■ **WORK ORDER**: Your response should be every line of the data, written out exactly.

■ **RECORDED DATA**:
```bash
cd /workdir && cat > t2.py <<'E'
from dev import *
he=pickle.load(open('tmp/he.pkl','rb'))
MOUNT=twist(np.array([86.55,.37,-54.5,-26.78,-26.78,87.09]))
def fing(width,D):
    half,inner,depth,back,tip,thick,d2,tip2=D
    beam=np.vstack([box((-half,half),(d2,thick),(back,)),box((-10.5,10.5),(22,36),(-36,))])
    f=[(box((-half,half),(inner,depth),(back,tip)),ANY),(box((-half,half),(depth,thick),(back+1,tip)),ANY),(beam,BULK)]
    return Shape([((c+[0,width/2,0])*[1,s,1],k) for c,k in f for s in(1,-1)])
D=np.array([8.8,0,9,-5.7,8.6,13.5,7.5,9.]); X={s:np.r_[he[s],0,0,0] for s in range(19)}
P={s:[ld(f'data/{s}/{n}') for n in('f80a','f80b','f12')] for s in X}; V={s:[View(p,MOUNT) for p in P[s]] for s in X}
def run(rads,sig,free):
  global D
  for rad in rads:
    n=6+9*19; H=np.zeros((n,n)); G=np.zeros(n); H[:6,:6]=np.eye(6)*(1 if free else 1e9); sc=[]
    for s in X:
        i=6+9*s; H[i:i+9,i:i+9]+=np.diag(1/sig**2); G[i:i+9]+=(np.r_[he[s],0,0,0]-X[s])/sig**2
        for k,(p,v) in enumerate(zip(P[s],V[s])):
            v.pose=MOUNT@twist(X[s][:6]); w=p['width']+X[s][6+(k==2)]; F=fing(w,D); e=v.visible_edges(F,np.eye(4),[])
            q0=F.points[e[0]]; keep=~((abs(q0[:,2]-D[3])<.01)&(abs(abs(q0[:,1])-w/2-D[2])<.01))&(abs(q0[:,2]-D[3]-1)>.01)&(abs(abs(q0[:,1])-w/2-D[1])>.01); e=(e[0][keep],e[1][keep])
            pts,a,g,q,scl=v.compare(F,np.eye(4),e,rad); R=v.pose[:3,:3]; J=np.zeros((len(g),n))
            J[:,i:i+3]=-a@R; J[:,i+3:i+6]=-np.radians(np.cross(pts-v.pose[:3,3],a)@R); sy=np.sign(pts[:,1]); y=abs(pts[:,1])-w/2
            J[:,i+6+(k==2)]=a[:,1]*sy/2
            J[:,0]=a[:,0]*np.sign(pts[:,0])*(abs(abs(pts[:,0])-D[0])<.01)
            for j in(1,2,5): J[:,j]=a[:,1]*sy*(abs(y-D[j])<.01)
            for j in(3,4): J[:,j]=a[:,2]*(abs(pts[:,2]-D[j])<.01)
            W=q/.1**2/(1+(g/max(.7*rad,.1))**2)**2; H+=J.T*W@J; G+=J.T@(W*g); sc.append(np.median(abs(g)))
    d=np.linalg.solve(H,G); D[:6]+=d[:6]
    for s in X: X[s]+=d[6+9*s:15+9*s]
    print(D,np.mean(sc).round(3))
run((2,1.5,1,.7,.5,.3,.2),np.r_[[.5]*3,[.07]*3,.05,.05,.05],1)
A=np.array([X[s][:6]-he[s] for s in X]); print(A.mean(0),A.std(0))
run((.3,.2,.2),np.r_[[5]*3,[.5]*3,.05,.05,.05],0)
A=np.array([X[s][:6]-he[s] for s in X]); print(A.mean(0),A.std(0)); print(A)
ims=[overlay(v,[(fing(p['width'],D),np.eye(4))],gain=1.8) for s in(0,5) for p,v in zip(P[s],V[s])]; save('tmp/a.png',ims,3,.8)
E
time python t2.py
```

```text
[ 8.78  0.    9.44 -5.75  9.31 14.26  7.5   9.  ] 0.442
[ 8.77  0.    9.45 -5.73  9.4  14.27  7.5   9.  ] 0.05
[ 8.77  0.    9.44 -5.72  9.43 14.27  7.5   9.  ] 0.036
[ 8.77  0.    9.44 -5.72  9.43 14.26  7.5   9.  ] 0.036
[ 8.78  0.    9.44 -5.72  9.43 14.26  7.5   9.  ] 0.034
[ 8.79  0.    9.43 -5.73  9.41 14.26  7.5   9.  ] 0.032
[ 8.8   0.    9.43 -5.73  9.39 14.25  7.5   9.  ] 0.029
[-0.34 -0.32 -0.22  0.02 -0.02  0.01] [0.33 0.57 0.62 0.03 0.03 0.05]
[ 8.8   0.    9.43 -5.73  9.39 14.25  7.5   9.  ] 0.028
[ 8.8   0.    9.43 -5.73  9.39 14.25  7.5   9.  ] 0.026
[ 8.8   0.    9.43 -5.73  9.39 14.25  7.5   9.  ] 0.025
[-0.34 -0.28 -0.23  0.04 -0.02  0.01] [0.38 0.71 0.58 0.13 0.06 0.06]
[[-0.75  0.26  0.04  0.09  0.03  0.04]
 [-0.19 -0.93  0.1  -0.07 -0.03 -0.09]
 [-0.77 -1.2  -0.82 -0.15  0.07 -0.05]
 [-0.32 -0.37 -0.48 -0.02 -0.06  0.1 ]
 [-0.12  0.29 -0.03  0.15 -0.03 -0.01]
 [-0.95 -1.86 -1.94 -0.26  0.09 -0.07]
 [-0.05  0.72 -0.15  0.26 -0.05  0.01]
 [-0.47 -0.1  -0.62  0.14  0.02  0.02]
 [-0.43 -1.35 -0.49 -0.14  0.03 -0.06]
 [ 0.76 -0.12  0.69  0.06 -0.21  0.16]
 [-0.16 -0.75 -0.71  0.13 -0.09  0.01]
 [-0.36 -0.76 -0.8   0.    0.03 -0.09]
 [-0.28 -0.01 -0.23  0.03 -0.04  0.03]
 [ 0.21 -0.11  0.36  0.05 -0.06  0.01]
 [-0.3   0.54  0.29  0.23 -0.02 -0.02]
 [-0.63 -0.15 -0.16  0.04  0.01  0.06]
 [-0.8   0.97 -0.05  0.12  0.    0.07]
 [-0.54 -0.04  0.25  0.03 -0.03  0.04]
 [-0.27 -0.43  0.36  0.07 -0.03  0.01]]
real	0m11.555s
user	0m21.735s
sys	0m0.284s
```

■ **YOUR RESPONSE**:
```bash
cd /workdir && cat > t2.py <<'E'
from dev import *
he=pickle.load(open('tmp/he.pkl','rb'))
MOUNT=twist(np.array([86.55,.37,-54.5,-26.78,-26.78,87.09]))
def fing(width,D):
    half,inner,depth,back,tip,thick,d2,tip2=D
    beam=np.vstack([box((-half,half),(d2,thick),(back,)),box((-10.5,10.5),(22,36),(-36,))])
    f=[(box((-half,half),(inner,depth),(back,tip)),ANY),(box((-half,half),(depth,thick),(back+1,tip)),ANY),(beam,BULK)]
    return Shape([((c+[0,width/2,0])*[1,s,1],k) for c,k in f for s in(1,-1)])
D=np.array([8.8,0,9,-5.7,8.6,13.5,7.5,9.]); X={s:np.r_[he[s],0,0,0] for s in range(19)}
P={s:[ld(f'data/{s}/{n}') for n in('f80a','f80b','f12')] for s in X}; V={s:[View(p,MOUNT) for p in P[s]] for s in X}
def run(rads,sig,free):
  global D
  for rad in rads:
    n=6+9*19; H=np.zeros((n,n)); G=np.zeros(n); H[:6,:6]=np.eye(6)*(1 if free else 1e9); sc=[]
    for s in X:
        i=6+9*s; H[i:i+9,i:i+9]+=np.diag(1/sig**2); G[i:i+9]+=(np.r_[he[s],0,0,0]-X[s])/sig**2
        for k,(p,v) in enumerate(zip(P[s],V[s])):
            v.pose=MOUNT@twist(X[s][:6]); w=p['width']+X[s][6+(k==2)]; F=fing(w,D); e=v.visible_edges(F,np.eye(4),[])
            q0=F.points[e[0]]; keep=~((abs(q0[:,2]-D[3])<.01)&(abs(abs(q0[:,1])-w/2-D[2])<.01))&(abs(q0[:,2]-D[3]-1)>.01)&(abs(abs(q0[:,1])-w/2-D[1])>.01); e=(e[0][keep],e[1][keep])
            pts,a,g,q,scl=v.compare(F,np.eye(4),e,rad); R=v.pose[:3,:3]; J=np.zeros((len(g),n))
            J[:,i:i+3]=-a@R; J[:,i+3:i+6]=-np.radians(np.cross(pts-v.pose[:3,3],a)@R); sy=np.sign(pts[:,1]); y=abs(pts[:,1])-w/2
            J[:,i+6+(k==2)]=a[:,1]*sy/2
            J[:,0]=a[:,0]*np.sign(pts[:,0])*(abs(abs(pts[:,0])-D[0])<.01)
            for j in(1,2,5): J[:,j]=a[:,1]*sy*(abs(y-D[j])<.01)
            for j in(3,4): J[:,j]=a[:,2]*(abs(pts[:,2]-D[j])<.01)
            W=q/.1**2/(1+(g/max(.7*rad,.1))**2)**2; H+=J.T*W@J; G+=J.T@(W*g); sc.append(np.median(abs(g)))
    d=np.linalg.solve(H,G); D[:6]+=d[:6]
    for s in X: X[s]+=d[6+9*s:15+9*s]
    print(D,np.mean(sc).round(3))
run((2,1.5,1,.7,.5,.3,.2),np.r_[[.5]*3,[.07]*3,.05,.05,.05],1)
A=np.array([X[s][:6]-he[s] for s in X]); print(A.mean(0),A.std(0))
run((.3,.2,.2),np.r_[[5]*3,[.5]*3,.05,.05,.05],0)
A=np.array([X[s][:6]-he[s] for s in X]); print(A.mean(0),A.std(0)); print(A)
ims=[overlay(v,[(fing(p['width'],D),np.eye(4))],gain=1.8) for s in(0,5) for p,v in zip(P[s],V[s])]; save('tmp/a.png',ims,3,.8)
E
time python t2.py
```

```text
[ 8.78  0.    9.44 -5.75  9.31 14.26  7.5   9.  ] 0.442
[ 8.77  0.    9.45 -5.73  9.4  14.27  7.5   9.  ] 0.05
[ 8.77  0.    9.44 -5.72  9.43 14.27  7.5   9.  ] 0.036
[ 8.77  0.    9.44 -5.72  9.43 14.26  7.5   9.  ] 0.036
[ 8.78  0.    9.44 -5.72  9.43 14.26  7.5   9.  ] 0.034
[ 8.79  0.    9.43 -5.73  9.41 14.26  7.5   9.  ] 0.032
[ 8.8   0.    9.43 -5.73  9.39 14.25  7.5   9.  ] 0.029
[-0.34 -0.32 -0.22  0.02 -0.02  0.01] [0.33 0.57 0.62 0.03 0.03 0.05]
[ 8.8   0.    9.43 -5.73  9.39 14.25  7.5   9.  ] 0.028
[ 8.8   0.    9.43 -5.73  9.39 14.25  7.5   9.  ] 0.026
[ 8.8   0.    9.43 -5.73  9.39 14.25  7.5   9.  ] 0.025
[-0.34 -0.28 -0.23  0.04 -0.02  0.01] [0.38 0.71 0.58 0.13 0.06 0.06]
[[-0.75  0.26  0.04  0.09  0.03  0.04]
 [-0.19 -0.93  0.1  -0.07 -0.03 -0.09]
 [-0.77 -1.2  -0.82 -0.15  0.07 -0.05]
 [-0.32 -0.37 -0.48 -0.02 -0.06  0.1 ]
 [-0.12  0.29 -0.03  0.15 -0.03 -0.01]
 [-0.95 -1.86 -1.94 -0.26  0.09 -0.07]
 [-0.05  0.72 -0.15  0.26 -0.05  0.01]
 [-0.47 -0.1  -0.62  0.14  0.02  0.02]
 [-0.43 -1.35 -0.49 -0.14  0.03 -0.06]
 [ 0.76 -0.12  0.69  0.06 -0.21  0.16]
 [-0.16 -0.75 -0.71  0.13 -0.09  0.01]
 [-0.36 -0.76 -0.8   0.    0.03 -0.09]
 [-0.28 -0.01 -0.23  0.03 -0.04  0.03]
 [ 0.21 -0.11  0.36  0.05 -0.06  0.01]
 [-0.3   0.54  0.29  0.23 -0.02 -0.02]
 [-0.63 -0.15 -0.16  0.04  0.01  0.06]
 [-0.8   0.97 -0.05  0.12  0.    0.07]
 [-0.54 -0.04  0.25  0.03 -0.03  0.04]
 [-0.27 -0.43  0.36  0.07 -0.03  0.01]]
real	0m11.555s
user	0m21.735s
sys	0m0.284s
```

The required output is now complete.